Today, when you recycle a plastic container, it goes to a material recovery facility, where it must be identified and sorted.

Facilities typically rely on imprecise older technology to try to figure out materials in a particular piece of waste. Workers standing next to conveyor belts as packages whiz by can catch others.

But by embedding a microscopic change in a pattern of pixels—called an invisible bar code—on the label, software can instantly identify the package so it can be sorted and recycled correctly.

Several of the world’s largest brands, including PepsiCo, Nestle, and P&G, have spent the last two years collaborating with Digimarc, the company that developed the technology.

Working with recyclers, retailers, and recycling machine manufacturers to test the system, the project aims to target one of the reasons that many plastic packages end up in landfills.

“Obviously, there isn’t one silver bullet solution to the plastic issue,” says Sander Defruyt, who leads the New Plastics Economy initiative at the nonprofit Ellen MacArthur Foundation, which initially brought the companies together when the project began.
非营利性组织艾伦·麦克阿瑟基金会“新塑料经济”倡议的发起人Sander Defruyt说:“显然解决塑料问题没有万全之策”,在项目开始之初就是艾伦·麦克阿瑟基金会把各公司召集到一起的。
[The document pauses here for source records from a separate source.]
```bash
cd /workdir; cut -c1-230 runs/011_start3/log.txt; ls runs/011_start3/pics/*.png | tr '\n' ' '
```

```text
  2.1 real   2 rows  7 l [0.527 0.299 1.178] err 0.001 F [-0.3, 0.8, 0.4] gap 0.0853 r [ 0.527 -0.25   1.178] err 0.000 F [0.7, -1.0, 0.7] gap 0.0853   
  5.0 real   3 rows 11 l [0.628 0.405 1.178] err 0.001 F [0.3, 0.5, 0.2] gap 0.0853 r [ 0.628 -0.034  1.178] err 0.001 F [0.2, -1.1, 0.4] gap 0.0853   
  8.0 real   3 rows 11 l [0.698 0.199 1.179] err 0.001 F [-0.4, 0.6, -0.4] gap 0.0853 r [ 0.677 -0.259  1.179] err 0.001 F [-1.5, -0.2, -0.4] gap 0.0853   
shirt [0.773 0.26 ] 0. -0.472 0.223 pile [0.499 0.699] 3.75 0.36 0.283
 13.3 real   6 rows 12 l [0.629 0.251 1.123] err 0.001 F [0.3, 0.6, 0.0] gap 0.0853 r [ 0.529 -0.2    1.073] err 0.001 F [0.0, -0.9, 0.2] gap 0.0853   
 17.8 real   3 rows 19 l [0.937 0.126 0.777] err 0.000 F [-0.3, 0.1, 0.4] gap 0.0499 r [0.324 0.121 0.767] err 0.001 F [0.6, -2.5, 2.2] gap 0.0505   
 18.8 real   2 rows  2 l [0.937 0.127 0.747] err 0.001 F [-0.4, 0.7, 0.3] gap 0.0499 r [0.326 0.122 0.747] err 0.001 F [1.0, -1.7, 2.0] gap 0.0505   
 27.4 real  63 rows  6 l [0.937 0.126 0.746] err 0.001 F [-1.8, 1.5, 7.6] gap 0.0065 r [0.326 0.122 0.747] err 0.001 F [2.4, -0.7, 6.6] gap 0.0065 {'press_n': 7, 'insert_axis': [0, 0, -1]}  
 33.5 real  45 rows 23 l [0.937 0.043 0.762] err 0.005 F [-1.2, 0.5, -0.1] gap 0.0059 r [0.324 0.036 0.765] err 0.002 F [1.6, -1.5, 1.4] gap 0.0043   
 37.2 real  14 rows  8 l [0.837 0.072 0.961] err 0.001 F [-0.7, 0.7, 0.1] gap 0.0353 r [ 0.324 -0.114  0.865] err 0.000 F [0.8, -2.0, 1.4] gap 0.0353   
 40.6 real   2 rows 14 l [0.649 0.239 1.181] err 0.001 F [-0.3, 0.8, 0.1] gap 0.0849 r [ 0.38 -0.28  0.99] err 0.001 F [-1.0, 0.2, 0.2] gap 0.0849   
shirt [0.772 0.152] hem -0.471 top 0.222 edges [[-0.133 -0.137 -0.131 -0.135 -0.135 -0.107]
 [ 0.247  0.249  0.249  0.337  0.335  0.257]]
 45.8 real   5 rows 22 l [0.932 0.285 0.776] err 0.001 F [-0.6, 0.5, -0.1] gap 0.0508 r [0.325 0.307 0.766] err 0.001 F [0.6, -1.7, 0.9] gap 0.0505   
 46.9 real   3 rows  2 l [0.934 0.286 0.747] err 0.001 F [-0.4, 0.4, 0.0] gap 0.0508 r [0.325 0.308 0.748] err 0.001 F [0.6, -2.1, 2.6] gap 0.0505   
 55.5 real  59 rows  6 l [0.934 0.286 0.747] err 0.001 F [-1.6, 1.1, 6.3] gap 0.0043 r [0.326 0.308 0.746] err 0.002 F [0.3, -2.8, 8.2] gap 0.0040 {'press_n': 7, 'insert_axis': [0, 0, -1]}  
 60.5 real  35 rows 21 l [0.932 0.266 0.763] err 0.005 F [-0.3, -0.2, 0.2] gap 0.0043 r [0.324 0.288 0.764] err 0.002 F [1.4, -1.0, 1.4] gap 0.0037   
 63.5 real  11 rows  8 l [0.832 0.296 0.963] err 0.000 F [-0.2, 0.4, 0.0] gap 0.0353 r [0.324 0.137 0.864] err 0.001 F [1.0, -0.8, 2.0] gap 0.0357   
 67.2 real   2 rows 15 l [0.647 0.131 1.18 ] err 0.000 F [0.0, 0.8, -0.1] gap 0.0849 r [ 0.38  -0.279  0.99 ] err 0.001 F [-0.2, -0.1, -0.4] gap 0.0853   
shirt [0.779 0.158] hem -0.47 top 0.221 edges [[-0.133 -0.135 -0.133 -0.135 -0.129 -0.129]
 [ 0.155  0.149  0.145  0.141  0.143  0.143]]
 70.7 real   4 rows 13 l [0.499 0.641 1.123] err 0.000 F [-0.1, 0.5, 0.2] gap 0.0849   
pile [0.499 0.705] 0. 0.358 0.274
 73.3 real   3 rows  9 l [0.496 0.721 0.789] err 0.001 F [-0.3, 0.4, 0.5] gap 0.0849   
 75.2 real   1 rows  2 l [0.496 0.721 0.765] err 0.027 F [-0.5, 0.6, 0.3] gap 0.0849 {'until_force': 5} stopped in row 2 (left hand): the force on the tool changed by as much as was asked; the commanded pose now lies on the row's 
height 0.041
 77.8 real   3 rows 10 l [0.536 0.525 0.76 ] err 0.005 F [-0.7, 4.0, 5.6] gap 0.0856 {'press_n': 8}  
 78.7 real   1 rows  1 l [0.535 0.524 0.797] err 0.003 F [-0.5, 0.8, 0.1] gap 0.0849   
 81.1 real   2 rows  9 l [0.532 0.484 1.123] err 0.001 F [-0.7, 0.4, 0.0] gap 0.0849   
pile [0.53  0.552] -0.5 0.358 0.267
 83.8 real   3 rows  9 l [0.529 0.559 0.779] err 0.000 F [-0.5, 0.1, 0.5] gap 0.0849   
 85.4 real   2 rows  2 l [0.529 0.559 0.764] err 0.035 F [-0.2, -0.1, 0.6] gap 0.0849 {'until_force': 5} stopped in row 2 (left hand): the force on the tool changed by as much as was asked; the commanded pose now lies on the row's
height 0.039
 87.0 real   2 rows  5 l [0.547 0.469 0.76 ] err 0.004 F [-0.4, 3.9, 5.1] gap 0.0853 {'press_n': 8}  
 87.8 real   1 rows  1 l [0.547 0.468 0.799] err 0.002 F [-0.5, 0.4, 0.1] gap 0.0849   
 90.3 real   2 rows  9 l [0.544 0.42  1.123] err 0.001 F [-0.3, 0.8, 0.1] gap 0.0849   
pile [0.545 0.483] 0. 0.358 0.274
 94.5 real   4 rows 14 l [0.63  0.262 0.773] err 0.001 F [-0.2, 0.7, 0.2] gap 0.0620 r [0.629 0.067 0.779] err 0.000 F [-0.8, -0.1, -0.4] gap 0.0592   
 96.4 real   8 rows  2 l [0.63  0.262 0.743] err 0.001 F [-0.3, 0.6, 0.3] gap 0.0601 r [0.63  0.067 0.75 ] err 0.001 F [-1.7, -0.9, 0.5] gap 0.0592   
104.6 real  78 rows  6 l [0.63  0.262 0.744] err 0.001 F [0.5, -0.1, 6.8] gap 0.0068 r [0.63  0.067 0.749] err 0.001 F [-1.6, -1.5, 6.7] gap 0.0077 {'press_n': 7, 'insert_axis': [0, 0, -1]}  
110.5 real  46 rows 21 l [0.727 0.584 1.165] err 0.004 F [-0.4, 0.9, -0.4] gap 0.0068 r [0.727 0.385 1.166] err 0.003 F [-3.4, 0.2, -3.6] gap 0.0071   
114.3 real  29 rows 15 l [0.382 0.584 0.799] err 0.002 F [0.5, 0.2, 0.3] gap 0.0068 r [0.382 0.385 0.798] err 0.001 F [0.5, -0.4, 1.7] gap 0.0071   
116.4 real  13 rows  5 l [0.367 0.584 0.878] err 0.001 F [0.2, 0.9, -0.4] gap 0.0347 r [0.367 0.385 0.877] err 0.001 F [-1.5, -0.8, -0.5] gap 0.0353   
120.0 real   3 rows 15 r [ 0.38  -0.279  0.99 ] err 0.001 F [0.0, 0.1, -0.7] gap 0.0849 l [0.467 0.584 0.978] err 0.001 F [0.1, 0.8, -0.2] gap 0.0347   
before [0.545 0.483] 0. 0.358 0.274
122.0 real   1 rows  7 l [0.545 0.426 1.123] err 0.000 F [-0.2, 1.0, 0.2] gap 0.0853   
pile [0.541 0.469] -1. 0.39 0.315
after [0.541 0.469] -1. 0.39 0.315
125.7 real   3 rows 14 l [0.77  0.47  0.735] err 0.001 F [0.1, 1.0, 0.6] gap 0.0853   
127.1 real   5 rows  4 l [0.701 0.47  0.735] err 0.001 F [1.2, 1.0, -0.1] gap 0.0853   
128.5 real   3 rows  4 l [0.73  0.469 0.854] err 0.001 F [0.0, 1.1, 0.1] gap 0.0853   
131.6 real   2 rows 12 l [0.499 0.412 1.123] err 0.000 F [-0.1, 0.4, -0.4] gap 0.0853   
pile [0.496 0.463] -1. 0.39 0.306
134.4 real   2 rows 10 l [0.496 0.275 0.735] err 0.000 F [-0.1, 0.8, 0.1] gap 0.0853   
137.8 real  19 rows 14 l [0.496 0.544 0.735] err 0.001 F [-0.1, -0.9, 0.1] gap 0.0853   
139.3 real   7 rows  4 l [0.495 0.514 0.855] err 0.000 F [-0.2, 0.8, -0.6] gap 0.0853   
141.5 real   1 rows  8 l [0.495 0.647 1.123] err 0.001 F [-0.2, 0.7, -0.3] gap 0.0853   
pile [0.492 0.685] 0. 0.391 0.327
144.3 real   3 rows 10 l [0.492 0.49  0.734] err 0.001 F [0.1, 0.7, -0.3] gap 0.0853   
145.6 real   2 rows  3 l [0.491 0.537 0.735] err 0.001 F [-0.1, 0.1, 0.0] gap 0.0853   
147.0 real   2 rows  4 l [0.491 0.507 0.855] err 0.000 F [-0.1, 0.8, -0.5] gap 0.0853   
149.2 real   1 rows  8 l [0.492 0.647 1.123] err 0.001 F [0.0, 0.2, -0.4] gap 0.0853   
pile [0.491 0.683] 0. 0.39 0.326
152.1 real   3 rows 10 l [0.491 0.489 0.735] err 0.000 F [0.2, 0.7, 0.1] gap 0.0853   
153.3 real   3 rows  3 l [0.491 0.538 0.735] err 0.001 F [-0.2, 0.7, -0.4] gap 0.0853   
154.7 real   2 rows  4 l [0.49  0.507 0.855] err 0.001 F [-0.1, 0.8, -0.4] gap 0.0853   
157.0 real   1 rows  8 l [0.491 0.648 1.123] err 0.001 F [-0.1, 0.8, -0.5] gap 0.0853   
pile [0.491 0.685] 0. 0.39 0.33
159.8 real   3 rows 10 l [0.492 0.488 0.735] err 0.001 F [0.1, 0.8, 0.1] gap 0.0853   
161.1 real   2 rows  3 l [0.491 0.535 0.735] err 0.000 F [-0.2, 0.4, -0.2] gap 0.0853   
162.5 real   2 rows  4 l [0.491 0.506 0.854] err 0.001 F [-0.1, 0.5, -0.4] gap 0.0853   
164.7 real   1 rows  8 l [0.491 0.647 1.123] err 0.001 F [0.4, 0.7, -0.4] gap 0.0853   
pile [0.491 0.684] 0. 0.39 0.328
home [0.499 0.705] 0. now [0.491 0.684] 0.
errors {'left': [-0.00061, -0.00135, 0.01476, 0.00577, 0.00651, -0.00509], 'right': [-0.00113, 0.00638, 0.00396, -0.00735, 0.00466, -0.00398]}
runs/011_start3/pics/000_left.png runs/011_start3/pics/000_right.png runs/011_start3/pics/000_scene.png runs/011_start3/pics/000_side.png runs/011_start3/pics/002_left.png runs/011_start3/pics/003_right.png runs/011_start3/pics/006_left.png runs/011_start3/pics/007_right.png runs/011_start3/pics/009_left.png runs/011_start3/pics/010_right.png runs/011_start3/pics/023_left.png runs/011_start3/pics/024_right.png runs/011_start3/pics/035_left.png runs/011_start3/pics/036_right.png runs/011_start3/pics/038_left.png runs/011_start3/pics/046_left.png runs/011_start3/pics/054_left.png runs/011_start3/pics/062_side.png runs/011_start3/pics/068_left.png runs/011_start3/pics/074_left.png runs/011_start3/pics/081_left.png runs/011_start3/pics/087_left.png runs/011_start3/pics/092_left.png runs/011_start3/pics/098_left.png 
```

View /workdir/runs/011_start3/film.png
“We need to start by eliminating the plastic we don’t need. We need a lot of innovation shifting from single-use to reuse business models. But recycling is still one part of the problem, and [brands] realize that to make recycling work, we need to improve the way plastic waste is sorted in sorting centers.”

By sorting more accurately, the final bales of material are more valuable, and the total amount of material that can be recycled increases.

The system can identify whether a bottle was used for food or something like shampoo—a crucial step that current systems can’t accomplish but is necessary for food companies that want to buy recycled plastic to reuse in new packaging, as European regulations prohibit them from using recycled plastic that was originally for something other than food.